Unfortunately with a growing bump, back aches, leg cramps, baby worries and frequent visits to the bathroom, it’s common to struggle for a good nights sleep when you’re pregnant. But we have a few tips that should help you manage insomnia in pregnancy and sleep more soundly!
Eat tryptophan containing foods before bed
Have you noticed yourself feeling particularly sleepy after christmas dinner? That’s because the amino acid tryptophan helps build up your serotonin levels. Serotonin is a hormone which plays an important role in helping you to sleep. Good sources of tryptophan are:
- Dairy products
- Soy beans
Drink camomile tea
Camomile tea is an traditional home remedy for aiding relaxation and sleep. Research shows that it has anti-anxiety effects and can help stop the mind racing, better preparing you for sleep. See foods to restrict in pregnancy.
Lavender is well-known for its soothing scent; it can help reduce stress, increase relaxation and induce see. You could try a lavender spray on your pillowcases just before bed, put lavender oil on your wrist, or buy a potted lavender plant for your room.
Make sure you’re getting enough magnesium
Magnesium is a calming mineral, that you need for deep sleep. It also helps your body absorb calcium and it helps your hormone production. Good sources of magnesium include:
- Green vegetables
- Lima beans
- Most nuts
- Sesame and sunflower seeds
Another good ides is to use epsom salts in your bath, and / or a magnesium oil as magnesium is easily absorbed through the skin. See foundations of a healthy diet: part two.
Develop a sleep time routine
Getting in sync with your body’s natural sleep-wake cycle is one of the most important strategies for achieving good sleep. If you keep a regular sleep schedule, going to bed and getting up at the same time each day, you will feel more refreshed and energised than if you sleep the same number of hours at different times.
Have a small snack before bed
Many of us wake during the night because our blood sugar drops. Usually a glass of water can help restore balance and help you get back to sleep but the fact that your deep-sleep has been disturbed will influence how you feel the next day.
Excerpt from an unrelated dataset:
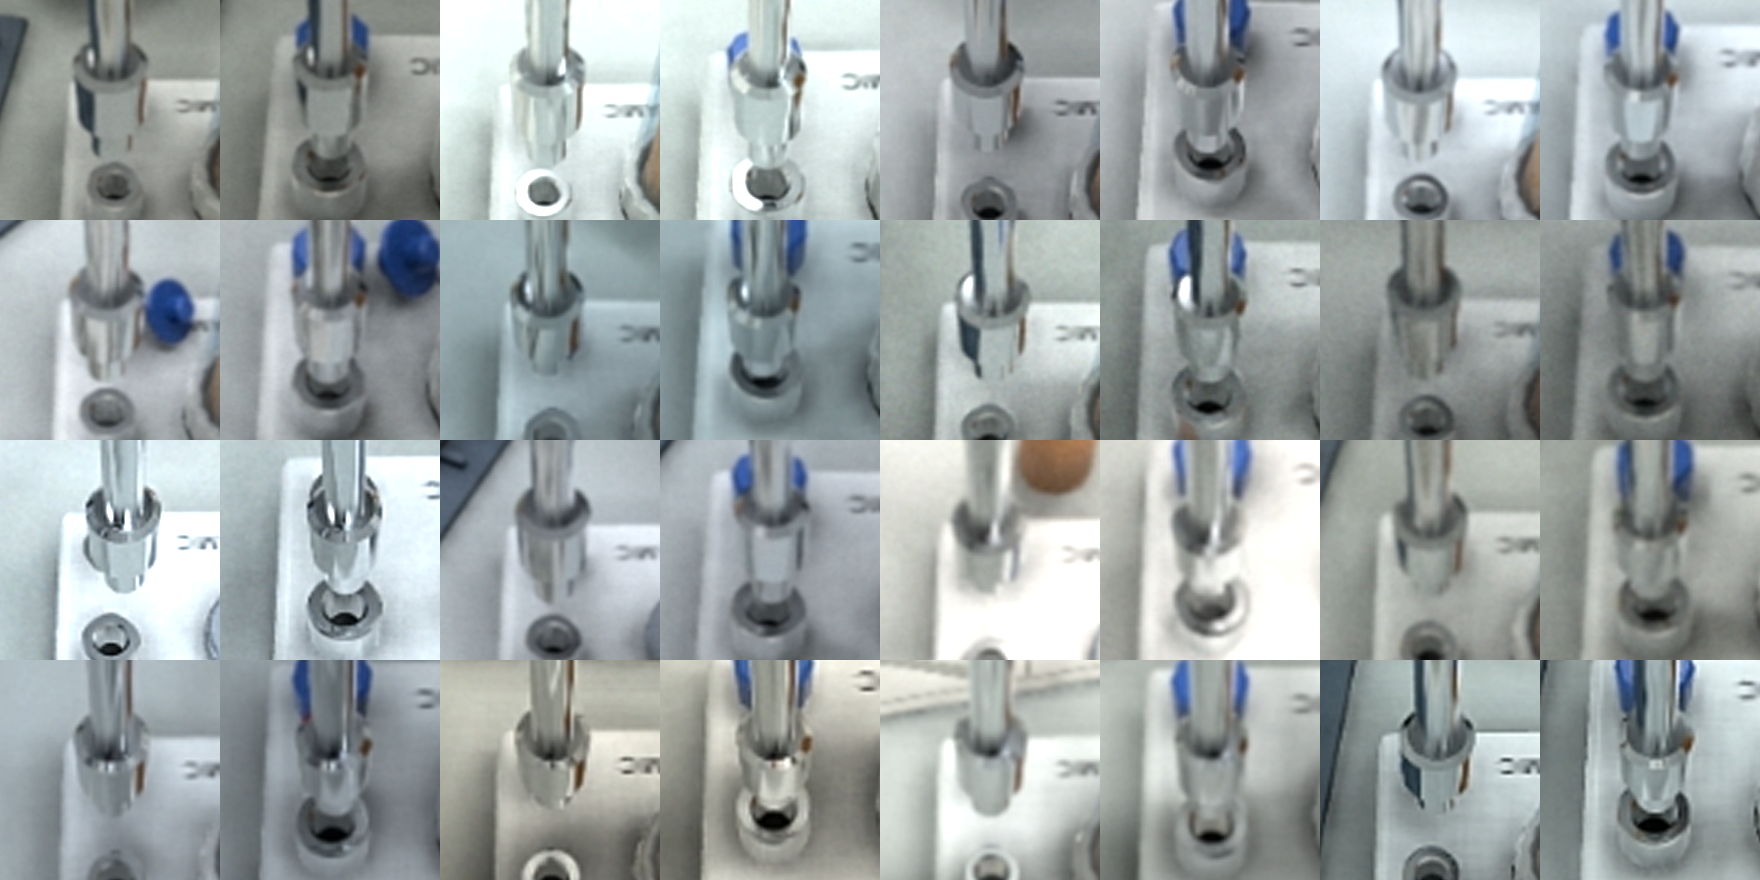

To balance blood sugar through the night and keep early morning nausea at bay, have a small protein based snack before you go to bed. For example,
- Hardboiled egg
- Peanut butter on an oatcake
- Greek yoghurt
- Humus and carrots
Don’t watch TV before bed
Not only do the blue lights from the TV screen, or in fact any mobile device suppress melatonin production (which you need for sleep), but TV stimulates the mind, rather than relaxing it. Try listening to music or audio books instead, or reading a book.
Your bedroom is a sleep sanctuary
For the best sleep quality your bedroom should be quiet, cool and dark and your bed must be comfortable. You may need to try ear plugs, blackout blinds or even a new mattress if you believe it could aid your sleep. Your bed should be reserved for sleep and sex only. When you bring in mobile devices and complete errands from bed you begin to associate your bed with work and this will affect the quality of your sleep.
If you suffer from leg cramps stretching your calf muscles before bed and in the morning can help decrease their frequency – as can upping your calcium and potassium intake, for example by eating a banana. See foundations of a healthy diet: part two.